一章 〈落ちこぼれ〉

#01 〈落ちこぼれ〉

 聖暦2150年、世界は異形なる者たちの侵攻に襲われた。

 〈魔女〉、〈悪魔〉、〈死神〉――。そんな創造の者たちを連想させる侵略者たちは人の兵士など一瞬にしてなぶり殺した。

 彼らに感情は一切と言っていいほどなく、数百万もの命が失われた。

 ハイドランジア王国はその領土の三分の二を奪われ、首都より遥か遠くに住んでいた国民は特にその命を散らした。生き残った僅かな人々も住む土地を追われた。

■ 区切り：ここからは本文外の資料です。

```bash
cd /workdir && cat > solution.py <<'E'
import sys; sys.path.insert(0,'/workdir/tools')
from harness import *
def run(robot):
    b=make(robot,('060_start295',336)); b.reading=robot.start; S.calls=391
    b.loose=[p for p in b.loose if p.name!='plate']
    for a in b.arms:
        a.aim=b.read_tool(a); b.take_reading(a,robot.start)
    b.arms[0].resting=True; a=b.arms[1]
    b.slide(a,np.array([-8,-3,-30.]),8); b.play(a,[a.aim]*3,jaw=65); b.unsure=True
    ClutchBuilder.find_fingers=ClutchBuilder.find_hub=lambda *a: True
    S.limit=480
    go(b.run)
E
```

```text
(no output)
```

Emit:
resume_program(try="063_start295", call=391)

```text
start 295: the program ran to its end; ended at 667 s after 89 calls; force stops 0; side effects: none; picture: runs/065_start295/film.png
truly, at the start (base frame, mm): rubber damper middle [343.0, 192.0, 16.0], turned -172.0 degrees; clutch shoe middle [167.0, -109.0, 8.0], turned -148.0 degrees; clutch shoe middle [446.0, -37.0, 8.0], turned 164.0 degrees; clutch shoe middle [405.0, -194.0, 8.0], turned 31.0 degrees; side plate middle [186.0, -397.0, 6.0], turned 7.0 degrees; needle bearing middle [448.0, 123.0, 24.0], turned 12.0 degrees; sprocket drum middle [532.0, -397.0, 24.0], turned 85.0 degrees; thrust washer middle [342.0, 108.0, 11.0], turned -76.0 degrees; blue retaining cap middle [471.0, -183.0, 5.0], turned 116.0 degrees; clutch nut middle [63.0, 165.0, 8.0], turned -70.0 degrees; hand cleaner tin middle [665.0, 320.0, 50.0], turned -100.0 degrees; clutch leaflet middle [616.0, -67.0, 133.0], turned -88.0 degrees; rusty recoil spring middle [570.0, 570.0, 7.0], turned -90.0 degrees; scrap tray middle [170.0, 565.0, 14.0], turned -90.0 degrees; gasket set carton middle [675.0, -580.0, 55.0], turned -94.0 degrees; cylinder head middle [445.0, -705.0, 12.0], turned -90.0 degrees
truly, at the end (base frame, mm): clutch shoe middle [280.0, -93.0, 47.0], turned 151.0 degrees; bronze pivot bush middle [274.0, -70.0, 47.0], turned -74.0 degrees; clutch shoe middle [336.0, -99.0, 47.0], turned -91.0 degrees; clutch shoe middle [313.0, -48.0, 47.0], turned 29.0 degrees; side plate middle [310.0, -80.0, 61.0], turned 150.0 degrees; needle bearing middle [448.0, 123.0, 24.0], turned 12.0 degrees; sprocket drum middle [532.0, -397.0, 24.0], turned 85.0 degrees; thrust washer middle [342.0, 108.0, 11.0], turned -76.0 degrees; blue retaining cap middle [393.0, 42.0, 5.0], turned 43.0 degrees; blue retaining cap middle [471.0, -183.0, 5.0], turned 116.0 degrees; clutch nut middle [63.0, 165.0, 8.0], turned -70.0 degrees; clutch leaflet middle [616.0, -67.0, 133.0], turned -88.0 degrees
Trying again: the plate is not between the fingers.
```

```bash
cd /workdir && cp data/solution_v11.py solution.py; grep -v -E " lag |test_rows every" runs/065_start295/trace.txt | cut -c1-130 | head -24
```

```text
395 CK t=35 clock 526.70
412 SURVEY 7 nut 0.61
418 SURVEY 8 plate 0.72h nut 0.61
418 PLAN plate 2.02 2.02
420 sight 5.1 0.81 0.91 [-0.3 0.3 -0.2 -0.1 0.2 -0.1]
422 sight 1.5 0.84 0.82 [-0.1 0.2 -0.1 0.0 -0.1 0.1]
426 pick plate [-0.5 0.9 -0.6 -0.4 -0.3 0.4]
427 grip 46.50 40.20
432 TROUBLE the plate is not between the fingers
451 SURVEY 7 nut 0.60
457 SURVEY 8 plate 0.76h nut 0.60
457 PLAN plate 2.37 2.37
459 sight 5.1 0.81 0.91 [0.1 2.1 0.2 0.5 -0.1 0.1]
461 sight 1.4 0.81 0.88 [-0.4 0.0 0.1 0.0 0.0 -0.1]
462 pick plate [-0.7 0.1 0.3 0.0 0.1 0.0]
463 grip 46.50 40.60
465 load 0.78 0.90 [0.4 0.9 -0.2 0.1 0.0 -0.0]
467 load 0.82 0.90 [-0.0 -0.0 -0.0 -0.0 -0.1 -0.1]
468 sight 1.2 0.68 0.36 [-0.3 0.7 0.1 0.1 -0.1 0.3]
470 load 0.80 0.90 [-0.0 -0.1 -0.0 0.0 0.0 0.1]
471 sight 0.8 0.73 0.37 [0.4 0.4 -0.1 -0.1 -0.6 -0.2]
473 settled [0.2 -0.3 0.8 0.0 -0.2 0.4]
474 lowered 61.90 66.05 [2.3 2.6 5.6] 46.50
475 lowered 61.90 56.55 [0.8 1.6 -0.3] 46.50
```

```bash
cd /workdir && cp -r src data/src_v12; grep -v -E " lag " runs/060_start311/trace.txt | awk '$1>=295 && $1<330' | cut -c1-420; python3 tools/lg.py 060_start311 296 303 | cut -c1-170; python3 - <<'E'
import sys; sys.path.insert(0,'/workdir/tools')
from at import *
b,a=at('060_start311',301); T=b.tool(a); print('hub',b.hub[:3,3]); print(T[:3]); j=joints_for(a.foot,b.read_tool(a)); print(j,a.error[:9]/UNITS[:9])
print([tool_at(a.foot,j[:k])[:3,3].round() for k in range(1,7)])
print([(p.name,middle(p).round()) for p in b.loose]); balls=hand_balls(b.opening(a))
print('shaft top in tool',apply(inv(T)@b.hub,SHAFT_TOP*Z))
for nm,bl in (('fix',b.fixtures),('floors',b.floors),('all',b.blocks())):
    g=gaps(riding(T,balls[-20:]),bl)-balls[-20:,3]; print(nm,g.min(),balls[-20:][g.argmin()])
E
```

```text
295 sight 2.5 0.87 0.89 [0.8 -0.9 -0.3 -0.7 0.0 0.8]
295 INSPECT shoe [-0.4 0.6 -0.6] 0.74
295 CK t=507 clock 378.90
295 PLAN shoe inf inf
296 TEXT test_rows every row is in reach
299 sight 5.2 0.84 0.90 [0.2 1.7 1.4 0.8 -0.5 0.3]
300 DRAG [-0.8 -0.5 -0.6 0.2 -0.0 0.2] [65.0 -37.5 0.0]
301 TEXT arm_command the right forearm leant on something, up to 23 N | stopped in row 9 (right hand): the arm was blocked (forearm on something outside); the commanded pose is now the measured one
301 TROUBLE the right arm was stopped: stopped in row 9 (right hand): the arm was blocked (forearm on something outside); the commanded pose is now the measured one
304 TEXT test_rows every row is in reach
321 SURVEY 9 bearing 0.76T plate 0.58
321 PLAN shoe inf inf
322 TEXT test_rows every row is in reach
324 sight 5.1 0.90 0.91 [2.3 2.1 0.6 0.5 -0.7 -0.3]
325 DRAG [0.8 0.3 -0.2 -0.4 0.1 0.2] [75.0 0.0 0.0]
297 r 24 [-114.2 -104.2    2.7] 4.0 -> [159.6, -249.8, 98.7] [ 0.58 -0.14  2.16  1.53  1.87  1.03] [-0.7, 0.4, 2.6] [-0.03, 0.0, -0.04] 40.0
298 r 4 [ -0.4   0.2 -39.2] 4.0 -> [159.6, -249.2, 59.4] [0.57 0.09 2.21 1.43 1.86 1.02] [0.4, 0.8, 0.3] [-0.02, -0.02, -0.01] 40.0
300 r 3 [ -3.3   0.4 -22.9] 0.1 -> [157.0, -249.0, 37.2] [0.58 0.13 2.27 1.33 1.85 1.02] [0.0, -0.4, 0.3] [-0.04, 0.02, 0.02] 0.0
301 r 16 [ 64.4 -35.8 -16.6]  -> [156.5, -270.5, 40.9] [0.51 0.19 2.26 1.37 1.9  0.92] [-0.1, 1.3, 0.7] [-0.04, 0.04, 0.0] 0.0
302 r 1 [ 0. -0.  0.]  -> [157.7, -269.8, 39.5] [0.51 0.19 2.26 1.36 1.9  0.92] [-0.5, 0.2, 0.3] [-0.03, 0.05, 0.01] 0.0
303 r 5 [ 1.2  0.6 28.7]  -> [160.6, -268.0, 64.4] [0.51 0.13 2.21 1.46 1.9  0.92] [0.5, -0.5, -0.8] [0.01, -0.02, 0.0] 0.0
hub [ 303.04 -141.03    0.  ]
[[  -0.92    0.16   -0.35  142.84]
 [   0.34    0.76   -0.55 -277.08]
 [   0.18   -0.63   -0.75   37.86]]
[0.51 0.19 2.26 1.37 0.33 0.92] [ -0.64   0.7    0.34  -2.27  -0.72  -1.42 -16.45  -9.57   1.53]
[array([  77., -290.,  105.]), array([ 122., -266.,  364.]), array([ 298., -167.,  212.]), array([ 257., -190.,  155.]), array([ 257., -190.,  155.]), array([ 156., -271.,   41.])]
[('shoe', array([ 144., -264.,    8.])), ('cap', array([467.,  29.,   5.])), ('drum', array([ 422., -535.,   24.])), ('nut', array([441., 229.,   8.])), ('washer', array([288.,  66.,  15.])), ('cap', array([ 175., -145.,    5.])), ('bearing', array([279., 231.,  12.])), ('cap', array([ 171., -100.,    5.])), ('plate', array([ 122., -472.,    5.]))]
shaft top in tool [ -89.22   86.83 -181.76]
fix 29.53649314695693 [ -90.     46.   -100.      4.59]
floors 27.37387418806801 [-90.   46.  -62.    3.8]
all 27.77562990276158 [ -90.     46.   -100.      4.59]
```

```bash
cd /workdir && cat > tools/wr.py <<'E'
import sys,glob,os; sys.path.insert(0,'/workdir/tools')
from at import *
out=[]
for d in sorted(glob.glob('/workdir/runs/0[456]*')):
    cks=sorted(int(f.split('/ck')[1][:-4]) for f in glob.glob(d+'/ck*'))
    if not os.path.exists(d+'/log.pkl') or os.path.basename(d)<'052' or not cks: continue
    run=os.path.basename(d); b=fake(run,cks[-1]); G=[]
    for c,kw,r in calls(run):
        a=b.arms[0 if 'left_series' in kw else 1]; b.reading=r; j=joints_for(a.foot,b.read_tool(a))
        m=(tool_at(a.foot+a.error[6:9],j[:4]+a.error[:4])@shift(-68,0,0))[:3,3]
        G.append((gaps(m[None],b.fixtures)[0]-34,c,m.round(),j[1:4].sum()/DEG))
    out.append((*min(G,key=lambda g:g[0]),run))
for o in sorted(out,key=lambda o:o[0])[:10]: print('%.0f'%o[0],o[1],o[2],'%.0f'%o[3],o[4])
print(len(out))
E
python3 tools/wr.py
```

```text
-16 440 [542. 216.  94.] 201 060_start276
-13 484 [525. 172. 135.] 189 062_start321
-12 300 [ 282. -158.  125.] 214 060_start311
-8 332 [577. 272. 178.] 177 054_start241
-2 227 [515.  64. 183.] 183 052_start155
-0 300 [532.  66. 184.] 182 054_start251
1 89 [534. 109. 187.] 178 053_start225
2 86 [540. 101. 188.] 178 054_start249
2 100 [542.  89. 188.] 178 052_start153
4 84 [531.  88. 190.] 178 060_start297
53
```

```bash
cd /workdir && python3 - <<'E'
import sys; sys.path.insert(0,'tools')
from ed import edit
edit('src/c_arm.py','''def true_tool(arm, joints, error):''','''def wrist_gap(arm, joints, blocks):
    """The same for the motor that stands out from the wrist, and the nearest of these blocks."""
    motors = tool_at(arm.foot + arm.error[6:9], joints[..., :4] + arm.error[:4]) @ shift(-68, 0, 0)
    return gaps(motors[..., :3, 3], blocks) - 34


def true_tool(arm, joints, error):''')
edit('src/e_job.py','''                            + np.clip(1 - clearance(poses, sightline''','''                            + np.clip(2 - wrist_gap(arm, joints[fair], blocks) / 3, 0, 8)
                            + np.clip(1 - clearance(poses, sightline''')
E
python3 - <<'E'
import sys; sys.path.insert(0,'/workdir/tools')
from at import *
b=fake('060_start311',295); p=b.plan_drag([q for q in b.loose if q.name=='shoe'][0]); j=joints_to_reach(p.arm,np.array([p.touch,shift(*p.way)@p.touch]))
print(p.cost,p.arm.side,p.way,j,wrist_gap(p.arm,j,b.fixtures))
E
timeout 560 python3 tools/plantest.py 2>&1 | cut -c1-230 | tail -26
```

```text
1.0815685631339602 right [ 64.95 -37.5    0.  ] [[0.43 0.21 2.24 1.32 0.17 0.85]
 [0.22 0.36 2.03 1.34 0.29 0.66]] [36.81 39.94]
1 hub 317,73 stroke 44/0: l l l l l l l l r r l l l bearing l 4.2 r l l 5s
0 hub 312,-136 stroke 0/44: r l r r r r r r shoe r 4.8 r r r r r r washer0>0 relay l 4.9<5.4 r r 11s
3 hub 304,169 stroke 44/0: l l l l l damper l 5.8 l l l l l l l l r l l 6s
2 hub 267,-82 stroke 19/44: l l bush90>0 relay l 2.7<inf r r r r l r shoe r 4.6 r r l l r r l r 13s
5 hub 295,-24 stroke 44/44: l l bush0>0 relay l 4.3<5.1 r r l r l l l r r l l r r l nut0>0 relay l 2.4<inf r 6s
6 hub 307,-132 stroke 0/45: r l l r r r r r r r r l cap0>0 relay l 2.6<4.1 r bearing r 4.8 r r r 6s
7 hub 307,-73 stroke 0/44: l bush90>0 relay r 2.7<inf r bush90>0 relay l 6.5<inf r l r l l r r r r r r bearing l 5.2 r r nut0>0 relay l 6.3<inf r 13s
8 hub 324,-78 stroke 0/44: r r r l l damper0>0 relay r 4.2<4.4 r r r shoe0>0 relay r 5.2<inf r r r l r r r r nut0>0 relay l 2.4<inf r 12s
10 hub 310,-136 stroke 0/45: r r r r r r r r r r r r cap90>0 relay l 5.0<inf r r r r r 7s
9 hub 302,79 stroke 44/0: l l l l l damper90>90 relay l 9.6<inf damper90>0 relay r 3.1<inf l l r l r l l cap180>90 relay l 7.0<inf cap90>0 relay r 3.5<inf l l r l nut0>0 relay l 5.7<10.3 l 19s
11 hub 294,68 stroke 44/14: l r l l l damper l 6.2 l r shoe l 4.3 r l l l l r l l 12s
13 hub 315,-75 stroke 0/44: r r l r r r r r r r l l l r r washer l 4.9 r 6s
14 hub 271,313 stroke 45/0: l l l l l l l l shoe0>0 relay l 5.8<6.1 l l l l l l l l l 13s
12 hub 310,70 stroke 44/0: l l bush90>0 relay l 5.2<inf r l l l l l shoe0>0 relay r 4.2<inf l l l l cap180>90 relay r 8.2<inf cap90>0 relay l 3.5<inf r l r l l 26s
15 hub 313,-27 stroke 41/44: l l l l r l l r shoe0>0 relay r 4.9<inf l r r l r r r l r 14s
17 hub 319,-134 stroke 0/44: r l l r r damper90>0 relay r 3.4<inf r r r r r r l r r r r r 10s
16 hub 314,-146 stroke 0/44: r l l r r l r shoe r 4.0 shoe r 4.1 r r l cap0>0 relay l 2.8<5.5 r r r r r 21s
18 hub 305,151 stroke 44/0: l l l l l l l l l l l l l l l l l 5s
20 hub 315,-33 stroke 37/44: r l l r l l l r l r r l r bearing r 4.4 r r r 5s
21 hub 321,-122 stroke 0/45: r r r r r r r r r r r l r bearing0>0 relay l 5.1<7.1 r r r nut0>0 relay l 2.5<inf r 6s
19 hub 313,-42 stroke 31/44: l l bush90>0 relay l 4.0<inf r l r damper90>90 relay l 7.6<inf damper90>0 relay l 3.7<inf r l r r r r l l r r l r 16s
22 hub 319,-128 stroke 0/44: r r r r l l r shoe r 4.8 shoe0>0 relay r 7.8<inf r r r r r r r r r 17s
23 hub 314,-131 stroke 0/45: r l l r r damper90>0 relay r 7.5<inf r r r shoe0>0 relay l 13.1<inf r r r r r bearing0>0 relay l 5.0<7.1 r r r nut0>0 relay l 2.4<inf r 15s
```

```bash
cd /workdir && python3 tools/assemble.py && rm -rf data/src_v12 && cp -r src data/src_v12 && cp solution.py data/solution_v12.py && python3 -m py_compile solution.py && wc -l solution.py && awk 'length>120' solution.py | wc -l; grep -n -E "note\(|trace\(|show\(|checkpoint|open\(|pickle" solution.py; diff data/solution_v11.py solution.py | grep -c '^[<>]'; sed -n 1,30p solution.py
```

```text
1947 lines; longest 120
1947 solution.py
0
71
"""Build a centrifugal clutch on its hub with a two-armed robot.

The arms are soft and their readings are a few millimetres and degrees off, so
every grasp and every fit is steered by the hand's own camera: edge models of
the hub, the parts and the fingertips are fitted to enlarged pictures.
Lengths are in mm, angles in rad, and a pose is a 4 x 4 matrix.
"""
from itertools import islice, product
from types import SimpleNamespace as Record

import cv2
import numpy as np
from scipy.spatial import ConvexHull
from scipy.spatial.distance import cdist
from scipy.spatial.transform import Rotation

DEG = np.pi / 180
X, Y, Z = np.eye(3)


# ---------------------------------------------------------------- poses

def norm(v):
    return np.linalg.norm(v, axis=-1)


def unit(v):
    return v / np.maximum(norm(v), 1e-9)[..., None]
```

 人々はその恐ろしい侵攻から逃れるために身一つで地上を彷徨さまよわなければならなかった。そのためにその間にも人々はその数を減らしていった。

 疲弊しきった彼らの前に現れたのは2人の男女であった。2人は微笑むとその体を巨大な防御結界へと変えた。人々はその2人に感謝し、そして侵攻から逃れるために首都を防御結界の中心においた。人々はそこに逃げ込み、かろうじてその絶滅を防いだ。

 

 世界最強の戦士となる〈魔導戦士〉と呼ばれる、対敵戦士が生まれたのはちょうどこの頃であった。

 ――〈魔導戦士〉。

それは人類の平和を脅かす敵たちを排除するために存在する。

 〈魔導〉という絶対的な力を持ち、操り、敵を葬る存在。そして、誰もが憧れを抱き、平伏し、畏敬し、目指す存在。


 そして時は流れ、聖暦二二〇三。

 王国で生まれた〈魔導戦士〉は、今や全世界に広がり、その力によって奪われた領土を取り戻しつつある。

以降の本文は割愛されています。